Purpose : Transducin is a heterotrimeric G protein which is a component of this phototransduction cascade. The rod-specific Transducin α-subunit, Gnat1, is known to regulate light/dark adaptation by changing its subcellular localization depending on light. Our previous study revealed that Gnat1 translocation in rod photoreceptor cells under the light/dark conditions requires the E3 ligase Klhl18-mediated ubiquitination and degradation of Unc119, a Gnat1-binding protein. A mutation in the human UNC119 gene is known to be associated with cone-rod dystrophy; however, its underlying pathological mechanism remains unclear.

Methods : In order to investigate the mechanism of cone-rod dystrophy caused by UNC119 mutation, we generated Unc119-deficient (Unc119^-/-) mice. We performed ERG and histological analyses at 1 month (1M), 6 M, and 12M in the retina. In addition, we performed biochemical analyses using the HEK293T cell line to investigate whether and how the human UNC119 mutation affects the UNC119 function.

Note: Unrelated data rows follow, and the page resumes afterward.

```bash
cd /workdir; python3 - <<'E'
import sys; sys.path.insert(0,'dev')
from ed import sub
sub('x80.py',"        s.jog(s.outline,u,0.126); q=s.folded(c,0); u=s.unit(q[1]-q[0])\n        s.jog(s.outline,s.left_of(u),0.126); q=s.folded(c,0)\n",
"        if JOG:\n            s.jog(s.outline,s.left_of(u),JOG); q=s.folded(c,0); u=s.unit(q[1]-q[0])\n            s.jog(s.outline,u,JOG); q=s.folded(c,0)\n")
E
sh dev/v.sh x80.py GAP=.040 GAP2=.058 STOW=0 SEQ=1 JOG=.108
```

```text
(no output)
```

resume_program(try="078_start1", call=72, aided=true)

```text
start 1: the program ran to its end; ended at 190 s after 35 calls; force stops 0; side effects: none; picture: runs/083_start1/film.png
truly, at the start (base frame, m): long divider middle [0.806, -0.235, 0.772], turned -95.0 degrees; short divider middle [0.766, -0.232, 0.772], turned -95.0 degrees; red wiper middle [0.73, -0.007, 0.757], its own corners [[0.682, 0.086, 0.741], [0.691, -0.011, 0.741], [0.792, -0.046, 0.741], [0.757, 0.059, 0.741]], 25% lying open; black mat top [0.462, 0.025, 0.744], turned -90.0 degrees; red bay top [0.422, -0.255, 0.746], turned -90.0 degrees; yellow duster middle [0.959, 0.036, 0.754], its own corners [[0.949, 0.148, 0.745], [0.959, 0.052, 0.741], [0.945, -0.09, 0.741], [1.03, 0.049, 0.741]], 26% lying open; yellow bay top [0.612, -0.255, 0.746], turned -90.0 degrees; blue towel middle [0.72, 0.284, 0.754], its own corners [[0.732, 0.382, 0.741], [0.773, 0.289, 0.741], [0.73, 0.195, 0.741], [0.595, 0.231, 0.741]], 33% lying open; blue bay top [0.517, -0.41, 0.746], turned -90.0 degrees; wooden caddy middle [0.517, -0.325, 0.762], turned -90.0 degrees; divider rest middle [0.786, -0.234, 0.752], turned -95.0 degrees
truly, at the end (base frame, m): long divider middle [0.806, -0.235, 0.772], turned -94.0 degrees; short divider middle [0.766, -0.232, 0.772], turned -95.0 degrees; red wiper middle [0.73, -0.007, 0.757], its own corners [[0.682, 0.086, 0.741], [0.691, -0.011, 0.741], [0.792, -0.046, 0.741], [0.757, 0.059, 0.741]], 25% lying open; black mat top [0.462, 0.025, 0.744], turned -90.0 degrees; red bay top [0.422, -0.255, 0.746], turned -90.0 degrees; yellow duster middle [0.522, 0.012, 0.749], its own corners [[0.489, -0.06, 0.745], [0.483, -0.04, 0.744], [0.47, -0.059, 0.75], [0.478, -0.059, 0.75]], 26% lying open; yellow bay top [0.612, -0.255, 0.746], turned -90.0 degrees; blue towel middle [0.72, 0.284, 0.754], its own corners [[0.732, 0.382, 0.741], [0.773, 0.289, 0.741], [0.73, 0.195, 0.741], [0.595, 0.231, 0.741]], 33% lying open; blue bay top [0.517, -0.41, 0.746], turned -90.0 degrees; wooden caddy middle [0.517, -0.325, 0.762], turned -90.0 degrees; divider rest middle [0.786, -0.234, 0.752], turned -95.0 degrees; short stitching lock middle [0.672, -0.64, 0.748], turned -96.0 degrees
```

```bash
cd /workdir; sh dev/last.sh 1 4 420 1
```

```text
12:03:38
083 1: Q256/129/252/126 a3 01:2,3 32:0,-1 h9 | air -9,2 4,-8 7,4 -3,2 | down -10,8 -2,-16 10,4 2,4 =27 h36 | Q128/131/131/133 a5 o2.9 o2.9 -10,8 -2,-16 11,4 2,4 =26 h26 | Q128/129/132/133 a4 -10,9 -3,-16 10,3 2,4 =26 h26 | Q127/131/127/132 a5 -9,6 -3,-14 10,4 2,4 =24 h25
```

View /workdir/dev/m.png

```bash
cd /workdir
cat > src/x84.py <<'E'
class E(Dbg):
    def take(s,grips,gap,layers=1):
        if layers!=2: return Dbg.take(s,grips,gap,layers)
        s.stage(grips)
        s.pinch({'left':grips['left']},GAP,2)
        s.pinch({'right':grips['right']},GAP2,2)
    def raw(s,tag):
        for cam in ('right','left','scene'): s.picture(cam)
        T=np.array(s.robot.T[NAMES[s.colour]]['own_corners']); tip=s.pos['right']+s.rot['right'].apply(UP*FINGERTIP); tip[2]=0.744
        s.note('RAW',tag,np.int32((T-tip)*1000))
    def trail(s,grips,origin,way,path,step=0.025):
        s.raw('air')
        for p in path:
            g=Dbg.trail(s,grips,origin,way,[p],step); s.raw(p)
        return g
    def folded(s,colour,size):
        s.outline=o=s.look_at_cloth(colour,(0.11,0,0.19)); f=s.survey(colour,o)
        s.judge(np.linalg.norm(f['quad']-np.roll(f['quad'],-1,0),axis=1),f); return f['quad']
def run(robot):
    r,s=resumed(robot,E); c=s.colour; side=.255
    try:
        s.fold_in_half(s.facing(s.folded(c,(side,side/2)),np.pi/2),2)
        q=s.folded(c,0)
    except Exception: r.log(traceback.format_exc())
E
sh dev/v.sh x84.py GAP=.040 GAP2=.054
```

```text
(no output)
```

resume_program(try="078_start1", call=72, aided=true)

Results : ERG analyses showed that photopic responses in Unc119^-/- mice were lower than those in the control mice both at 1 M and 6 M. Unc119^-/- mice exhibited reduced photopic and scotopic responses compared to those in control mice at 12 M. We immunostained cone and rod outer segments at 1M, 6M, and 12M. While we observed outer segments degeneration and mislocalization of cone opsins only in cones at 1M and 6M, disorganized rod and cone outer segments were observed in the Unc119^-/- retina at 12M. Co-immunoprecipitation analysis showed that UNC119 binds to GNAT2 and NPHP3. In addition, we observed that human UNC119 mutation inhibits the interaction of UNC119 with GNAT1, GNAT2, and NPHP3.

Conclusions : Our results suggest that the Unc119 deficiency leads to progressive photoreceptor degeneration, such as cone-rod dystrophy. GNAT1, GNAT2, and NPHP3 mutations are known to cause retinal degeneration diseases in human; therefore, human UNC119 mutation may inhibit these proteins function. Our current study will advance our understanding of the function of G proteins in the retina and the pathological mechanism of cone-rod dystrophy.

This abstract was presented at the 2024 ARVO Annual Meeting, held in Seattle, WA, May 5-9, 2024.